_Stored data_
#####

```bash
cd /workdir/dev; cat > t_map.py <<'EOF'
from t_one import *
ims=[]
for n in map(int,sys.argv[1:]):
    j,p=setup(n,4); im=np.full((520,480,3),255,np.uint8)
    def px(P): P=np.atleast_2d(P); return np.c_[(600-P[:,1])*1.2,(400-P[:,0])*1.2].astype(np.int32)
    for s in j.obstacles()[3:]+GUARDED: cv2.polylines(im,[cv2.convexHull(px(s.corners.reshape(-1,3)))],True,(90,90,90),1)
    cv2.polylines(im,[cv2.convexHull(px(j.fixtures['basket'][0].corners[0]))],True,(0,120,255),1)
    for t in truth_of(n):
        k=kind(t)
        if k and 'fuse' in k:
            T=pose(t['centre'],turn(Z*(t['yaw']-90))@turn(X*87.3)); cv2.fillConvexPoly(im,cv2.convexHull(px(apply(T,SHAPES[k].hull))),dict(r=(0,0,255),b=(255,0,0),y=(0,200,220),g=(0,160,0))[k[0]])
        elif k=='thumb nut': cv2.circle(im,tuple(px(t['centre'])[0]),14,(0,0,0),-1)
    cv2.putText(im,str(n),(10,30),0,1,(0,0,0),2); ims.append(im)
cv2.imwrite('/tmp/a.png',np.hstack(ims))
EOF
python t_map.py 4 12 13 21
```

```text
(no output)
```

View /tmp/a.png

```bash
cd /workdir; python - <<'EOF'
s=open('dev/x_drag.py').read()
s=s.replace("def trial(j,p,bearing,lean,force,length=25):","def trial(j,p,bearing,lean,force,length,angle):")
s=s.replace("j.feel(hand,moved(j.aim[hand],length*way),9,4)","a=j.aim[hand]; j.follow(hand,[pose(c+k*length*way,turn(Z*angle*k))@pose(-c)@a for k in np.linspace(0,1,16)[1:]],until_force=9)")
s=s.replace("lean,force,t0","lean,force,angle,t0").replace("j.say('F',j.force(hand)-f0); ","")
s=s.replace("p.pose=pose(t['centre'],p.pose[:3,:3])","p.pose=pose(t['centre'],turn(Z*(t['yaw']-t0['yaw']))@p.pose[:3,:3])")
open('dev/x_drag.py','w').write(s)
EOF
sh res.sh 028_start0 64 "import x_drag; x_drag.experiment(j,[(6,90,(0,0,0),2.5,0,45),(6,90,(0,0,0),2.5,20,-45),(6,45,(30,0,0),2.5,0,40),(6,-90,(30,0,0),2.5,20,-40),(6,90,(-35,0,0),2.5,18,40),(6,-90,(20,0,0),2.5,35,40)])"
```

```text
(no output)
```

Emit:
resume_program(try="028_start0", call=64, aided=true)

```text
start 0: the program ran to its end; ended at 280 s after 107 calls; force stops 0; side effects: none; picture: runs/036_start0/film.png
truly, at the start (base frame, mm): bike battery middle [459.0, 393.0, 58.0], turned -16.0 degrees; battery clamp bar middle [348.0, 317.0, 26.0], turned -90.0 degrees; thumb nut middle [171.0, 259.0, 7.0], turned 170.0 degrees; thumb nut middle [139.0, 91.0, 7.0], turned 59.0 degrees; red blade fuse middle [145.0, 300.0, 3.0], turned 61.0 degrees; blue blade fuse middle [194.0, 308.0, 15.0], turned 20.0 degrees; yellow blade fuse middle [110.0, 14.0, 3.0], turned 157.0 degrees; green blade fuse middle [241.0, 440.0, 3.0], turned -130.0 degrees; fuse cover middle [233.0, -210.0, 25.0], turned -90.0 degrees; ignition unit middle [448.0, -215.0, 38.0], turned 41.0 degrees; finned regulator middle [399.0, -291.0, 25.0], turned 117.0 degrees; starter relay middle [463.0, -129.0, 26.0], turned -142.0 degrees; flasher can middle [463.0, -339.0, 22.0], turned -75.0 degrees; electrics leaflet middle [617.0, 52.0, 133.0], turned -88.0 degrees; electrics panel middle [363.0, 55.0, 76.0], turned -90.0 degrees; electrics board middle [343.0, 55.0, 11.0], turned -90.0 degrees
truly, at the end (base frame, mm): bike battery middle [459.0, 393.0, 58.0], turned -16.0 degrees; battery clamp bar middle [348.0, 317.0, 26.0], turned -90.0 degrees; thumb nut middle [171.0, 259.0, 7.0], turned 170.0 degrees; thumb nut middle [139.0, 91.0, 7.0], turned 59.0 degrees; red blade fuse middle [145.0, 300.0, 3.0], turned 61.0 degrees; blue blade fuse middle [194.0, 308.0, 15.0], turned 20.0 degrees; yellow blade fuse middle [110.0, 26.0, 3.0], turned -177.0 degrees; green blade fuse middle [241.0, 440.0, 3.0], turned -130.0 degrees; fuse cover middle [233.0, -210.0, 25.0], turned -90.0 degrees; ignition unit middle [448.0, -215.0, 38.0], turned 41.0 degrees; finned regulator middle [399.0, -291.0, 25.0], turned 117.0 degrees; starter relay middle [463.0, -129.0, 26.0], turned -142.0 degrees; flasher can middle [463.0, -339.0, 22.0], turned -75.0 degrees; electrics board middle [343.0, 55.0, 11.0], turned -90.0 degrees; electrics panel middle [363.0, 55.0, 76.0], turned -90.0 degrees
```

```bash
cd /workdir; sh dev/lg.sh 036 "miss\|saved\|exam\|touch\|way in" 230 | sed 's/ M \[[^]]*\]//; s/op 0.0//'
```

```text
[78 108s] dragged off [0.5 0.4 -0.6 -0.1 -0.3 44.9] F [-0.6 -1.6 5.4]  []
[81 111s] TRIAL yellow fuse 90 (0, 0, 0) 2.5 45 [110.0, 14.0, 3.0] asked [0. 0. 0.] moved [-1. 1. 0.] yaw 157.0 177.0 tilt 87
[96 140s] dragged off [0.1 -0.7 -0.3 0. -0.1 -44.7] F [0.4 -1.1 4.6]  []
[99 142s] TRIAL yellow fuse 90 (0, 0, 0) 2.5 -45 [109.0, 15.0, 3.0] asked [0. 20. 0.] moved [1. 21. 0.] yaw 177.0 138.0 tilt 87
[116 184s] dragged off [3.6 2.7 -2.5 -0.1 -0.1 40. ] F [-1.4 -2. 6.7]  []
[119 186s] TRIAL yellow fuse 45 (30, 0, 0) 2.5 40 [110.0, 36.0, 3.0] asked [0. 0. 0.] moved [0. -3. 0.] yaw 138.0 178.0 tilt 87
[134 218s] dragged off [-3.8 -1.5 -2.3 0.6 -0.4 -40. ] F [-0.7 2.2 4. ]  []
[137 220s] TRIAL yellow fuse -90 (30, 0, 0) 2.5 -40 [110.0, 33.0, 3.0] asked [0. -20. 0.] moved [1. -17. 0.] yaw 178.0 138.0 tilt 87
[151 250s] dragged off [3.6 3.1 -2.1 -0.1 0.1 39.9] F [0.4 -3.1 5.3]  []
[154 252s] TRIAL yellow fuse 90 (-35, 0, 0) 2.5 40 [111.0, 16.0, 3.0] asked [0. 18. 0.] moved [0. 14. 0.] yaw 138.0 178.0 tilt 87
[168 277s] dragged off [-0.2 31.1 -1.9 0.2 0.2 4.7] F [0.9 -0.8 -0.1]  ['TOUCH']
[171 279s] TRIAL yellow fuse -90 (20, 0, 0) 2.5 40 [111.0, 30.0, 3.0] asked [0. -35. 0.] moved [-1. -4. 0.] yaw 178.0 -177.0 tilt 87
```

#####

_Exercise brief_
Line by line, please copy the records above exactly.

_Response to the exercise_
```bash
cd /workdir/dev; cat > t_map.py <<'EOF'
from t_one import *
ims=[]
for n in map(int,sys.argv[1:]):
    j,p=setup(n,4); im=np.full((520,480,3),255,np.uint8)
    def px(P): P=np.atleast_2d(P); return np.c_[(600-P[:,1])*1.2,(400-P[:,0])*1.2].astype(np.int32)
    for s in j.obstacles()[3:]+GUARDED: cv2.polylines(im,[cv2.convexHull(px(s.corners.reshape(-1,3)))],True,(90,90,90),1)
    cv2.polylines(im,[cv2.convexHull(px(j.fixtures['basket'][0].corners[0]))],True,(0,120,255),1)
    for t in truth_of(n):
        k=kind(t)
        if k and 'fuse' in k:
            T=pose(t['centre'],turn(Z*(t['yaw']-90))@turn(X*87.3)); cv2.fillConvexPoly(im,cv2.convexHull(px(apply(T,SHAPES[k].hull))),dict(r=(0,0,255),b=(255,0,0),y=(0,200,220),g=(0,160,0))[k[0]])
        elif k=='thumb nut': cv2.circle(im,tuple(px(t['centre'])[0]),14,(0,0,0),-1)
    cv2.putText(im,str(n),(10,30),0,1,(0,0,0),2); ims.append(im)
cv2.imwrite('/tmp/a.png',np.hstack(ims))
EOF
python t_map.py 4 12 13 21
```

```text
(no output)
```

View /tmp/a.png

```bash
cd /workdir; python - <<'EOF'
s=open('dev/x_drag.py').read()
s=s.replace("def trial(j,p,bearing,lean,force,length=25):","def trial(j,p,bearing,lean,force,length,angle):")
s=s.replace("j.feel(hand,moved(j.aim[hand],length*way),9,4)","a=j.aim[hand]; j.follow(hand,[pose(c+k*length*way,turn(Z*angle*k))@pose(-c)@a for k in np.linspace(0,1,16)[1:]],until_force=9)")
s=s.replace("lean,force,t0","lean,force,angle,t0").replace("j.say('F',j.force(hand)-f0); ","")
s=s.replace("p.pose=pose(t['centre'],p.pose[:3,:3])","p.pose=pose(t['centre'],turn(Z*(t['yaw']-t0['yaw']))@p.pose[:3,:3])")
open('dev/x_drag.py','w').write(s)
EOF
sh res.sh 028_start0 64 "import x_drag; x_drag.experiment(j,[(6,90,(0,0,0),2.5,0,45),(6,90,(0,0,0),2.5,20,-45),(6,45,(30,0,0),2.5,0,40),(6,-90,(30,0,0),2.5,20,-40),(6,90,(-35,0,0),2.5,18,40),(6,-90,(20,0,0),2.5,35,40)])"
```

```text
(no output)
```

Emit:
resume_program(try="028_start0", call=64, aided=true)

```text
start 0: the program ran to its end; ended at 280 s after 107 calls; force stops 0; side effects: none; picture: runs/036_start0/film.png
truly, at the start (base frame, mm): bike battery middle [459.0, 393.0, 58.0], turned -16.0 degrees; battery clamp bar middle [348.0, 317.0, 26.0], turned -90.0 degrees; thumb nut middle [171.0, 259.0, 7.0], turned 170.0 degrees; thumb nut middle [139.0, 91.0, 7.0], turned 59.0 degrees; red blade fuse middle [145.0, 300.0, 3.0], turned 61.0 degrees; blue blade fuse middle [194.0, 308.0, 15.0], turned 20.0 degrees; yellow blade fuse middle [110.0, 14.0, 3.0], turned 157.0 degrees; green blade fuse middle [241.0, 440.0, 3.0], turned -130.0 degrees; fuse cover middle [233.0, -210.0, 25.0], turned -90.0 degrees; ignition unit middle [448.0, -215.0, 38.0], turned 41.0 degrees; finned regulator middle [399.0, -291.0, 25.0], turned 117.0 degrees; starter relay middle [463.0, -129.0, 26.0], turned -142.0 degrees; flasher can middle [463.0, -339.0, 22.0], turned -75.0 degrees; electrics leaflet middle [617.0, 52.0, 133.0], turned -88.0 degrees; electrics panel middle [363.0, 55.0, 76.0], turned -90.0 degrees; electrics board middle [343.0, 55.0, 11.0], turned -90.0 degrees
truly, at the end (base frame, mm): bike battery middle [459.0, 393.0, 58.0], turned -16.0 degrees; battery clamp bar middle [348.0, 317.0, 26.0], turned -90.0 degrees; thumb nut middle [171.0, 259.0, 7.0], turned 170.0 degrees; thumb nut middle [139.0, 91.0, 7.0], turned 59.0 degrees; red blade fuse middle [145.0, 300.0, 3.0], turned 61.0 degrees; blue blade fuse middle [194.0, 308.0, 15.0], turned 20.0 degrees; yellow blade fuse middle [110.0, 26.0, 3.0], turned -177.0 degrees; green blade fuse middle [241.0, 440.0, 3.0], turned -130.0 degrees; fuse cover middle [233.0, -210.0, 25.0], turned -90.0 degrees; ignition unit middle [448.0, -215.0, 38.0], turned 41.0 degrees; finned regulator middle [399.0, -291.0, 25.0], turned 117.0 degrees; starter relay middle [463.0, -129.0, 26.0], turned -142.0 degrees; flasher can middle [463.0, -339.0, 22.0], turned -75.0 degrees; electrics board middle [343.0, 55.0, 11.0], turned -90.0 degrees; electrics panel middle [363.0, 55.0, 76.0], turned -90.0 degrees
```

```bash
cd /workdir; sh dev/lg.sh 036 "miss\|saved\|exam\|touch\|way in" 230 | sed 's/ M \[[^]]*\]//; s/op 0.0//'
```

```text
[78 108s] dragged off [0.5 0.4 -0.6 -0.1 -0.3 44.9] F [-0.6 -1.6 5.4]  []
[81 111s] TRIAL yellow fuse 90 (0, 0, 0) 2.5 45 [110.0, 14.0, 3.0] asked [0. 0. 0.] moved [-1. 1. 0.] yaw 157.0 177.0 tilt 87
[96 140s] dragged off [0.1 -0.7 -0.3 0. -0.1 -44.7] F [0.4 -1.1 4.6]  []
[99 142s] TRIAL yellow fuse 90 (0, 0, 0) 2.5 -45 [109.0, 15.0, 3.0] asked [0. 20. 0.] moved [1. 21. 0.] yaw 177.0 138.0 tilt 87
[116 184s] dragged off [3.6 2.7 -2.5 -0.1 -0.1 40. ] F [-1.4 -2. 6.7]  []
[119 186s] TRIAL yellow fuse 45 (30, 0, 0) 2.5 40 [110.0, 36.0, 3.0] asked [0. 0. 0.] moved [0. -3. 0.] yaw 138.0 178.0 tilt 87
[134 218s] dragged off [-3.8 -1.5 -2.3 0.6 -0.4 -40. ] F [-0.7 2.2 4. ]  []
[137 220s] TRIAL yellow fuse -90 (30, 0, 0) 2.5 -40 [110.0, 33.0, 3.0] asked [0. -20. 0.] moved [1. -17. 0.] yaw 178.0 138.0 tilt 87
[151 250s] dragged off [3.6 3.1 -2.1 -0.1 0.1 39.9] F [0.4 -3.1 5.3]  []
[154 252s] TRIAL yellow fuse 90 (-35, 0, 0) 2.5 40 [111.0, 16.0, 3.0] asked [0. 18. 0.] moved [0. 14. 0.] yaw 138.0 178.0 tilt 87
[168 277s] dragged off [-0.2 31.1 -1.9 0.2 0.2 4.7] F [0.9 -0.8 -0.1]  ['TOUCH']
[171 279s] TRIAL yellow fuse -90 (20, 0, 0) 2.5 40 [111.0, 30.0, 3.0] asked [0. -35. 0.] moved [-1. -4. 0.] yaw 178.0 -177.0 tilt 87
```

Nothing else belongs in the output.